Zwischen Mensch und Technik

von Ralf Stein-Cadenbach

Stand der Technik

Bremsunfälle sind so alt wie das Fahrrad selbst. Es waren Überschläge, die die Periode des Hochrads beendeten und die Entwicklung des Fahrrads in seiner heutigen Form einleiteten. Neben der Verbesserung der Bremsen in den letzten Jahrzehnten gab und gibt es Versuche, mittels einer raffinierten selbsttätigen Steuerung Unfälle zu reduzieren, die wegen menschlichen Unvermögens in unübersichtlichen und schnellen Bremsmanövern unvermeidlich sind oder erscheinen.

Neben einfachen Bremskraftbegrenzern und anderen wenig ernstzunehmenden Erfindungen hat in der Vergangenheit eine Entwicklung Aufmerksamkeit erregt – jedenfalls in der Fahrradszene: Die Erfindung der Gebrüder Beck 1987 (Jahn 1989, Biria 2003) beruht auf korrespondierenden Hinter- und Vorderradbremsen. Die Reaktionskraft der Hinterradbremse wird zur Steuerung der Vorderradbremse benutzt. Wenn das Hinterrad abheben zu droht, blockiert es und die Reaktionskraft der Bremse lässt nach. Sie wird zur Steuerung der Vorderradbremse eingesetzt. Folge: Auch die Bremskraft des Vorderrads gibt nach, ein Überschlag kann verhindert werden. Auf unterschiedliche Bodenverhältnisse geht das System ebenfalls ein.

Dieses mechanische »ABS« setzte sich nicht durch. Anti-Blockier-Systeme von PKWs und Motorrädern sind dagegen umfangreiche elektrohydraulische Anlagen. Das Prinzip: Sensoren nehmen beim Bremsen die Winkelgeschwindigkeiten der Räder auf. Nimmt der errechnete Schlupf einen zu hohen Wert ein, wird über Ventile die Bremse entlastet und das gefährliche Gleitreiben unterbunden. Das Ziel: Die Räder und damit das gesamte Fahrzeug bleiben auch in der Bremsphase voll kontrollierbar. Für Fahrräder ist die Anti-Überschlag-Funktion allerdings wesentlich wichtiger, weil Schwerpunktlage und Sitzposition sehr viel ungünstiger sind als beim Motorrad (siehe Bild 1). Lange Bremswege außerhalb von Gefällen finden normalerweise bei Unfällen nicht statt. Das attraktive Akronym »ABS« ist insofern irreführend. Die Patentliteratur führt zusätzliche Sensoren an, die die Größen »Beschleunigung« und »Radlast« aufnehmen.

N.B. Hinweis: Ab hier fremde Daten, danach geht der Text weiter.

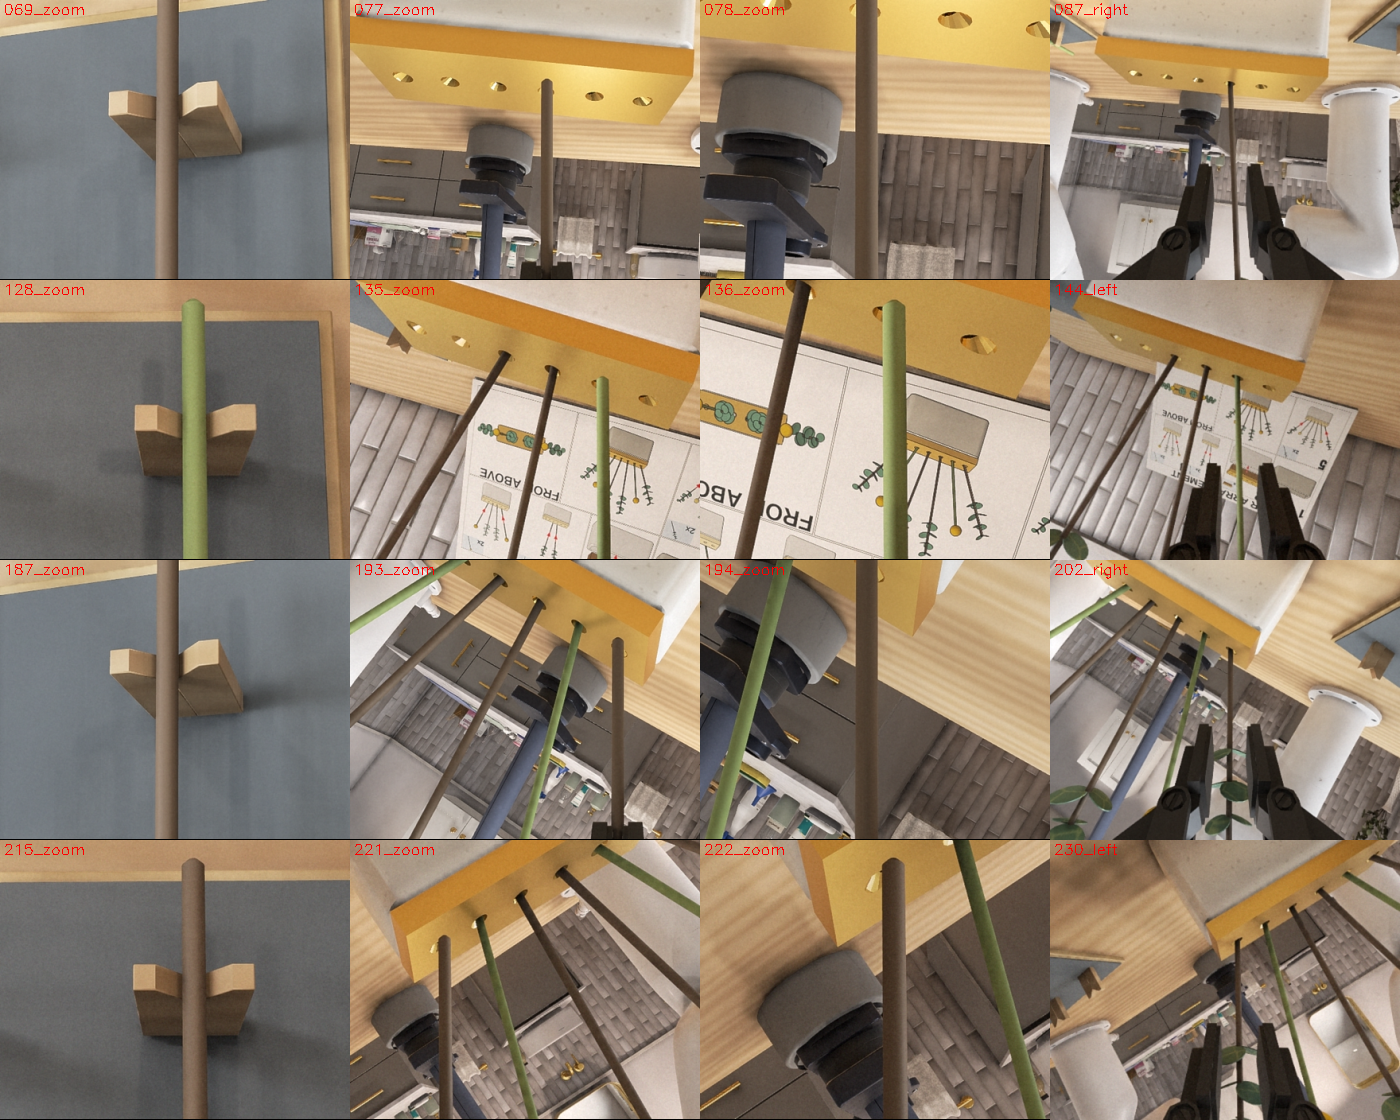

Beim Pedelec steht im Gegensatz zum rein muskelbetriebenen Fahrrad Fremdenergie in größerem Umfang zur Verfügung, was die einzelne Erfinder und bekannte Firmen wie Continental, Bosch und Magura anregte, für elektrifizierte Zweiräder ebenfalls ein ABS zu entwickeln. Die Erfahrungen aus dem Motorrad-ABS sind für ein Fahrrad-ABS nicht anwendbar: Das Motorrad spielt massekräftemäßig in einer anderen Liga. Anders das Pedelec. Eine Pedelec-ABS-Anlage wäre potentiell auf Fahrräder übertragbar. Mit dem Nabendynamo steht eine relativ schwache, aber konstante Energiequelle zur Verfügung.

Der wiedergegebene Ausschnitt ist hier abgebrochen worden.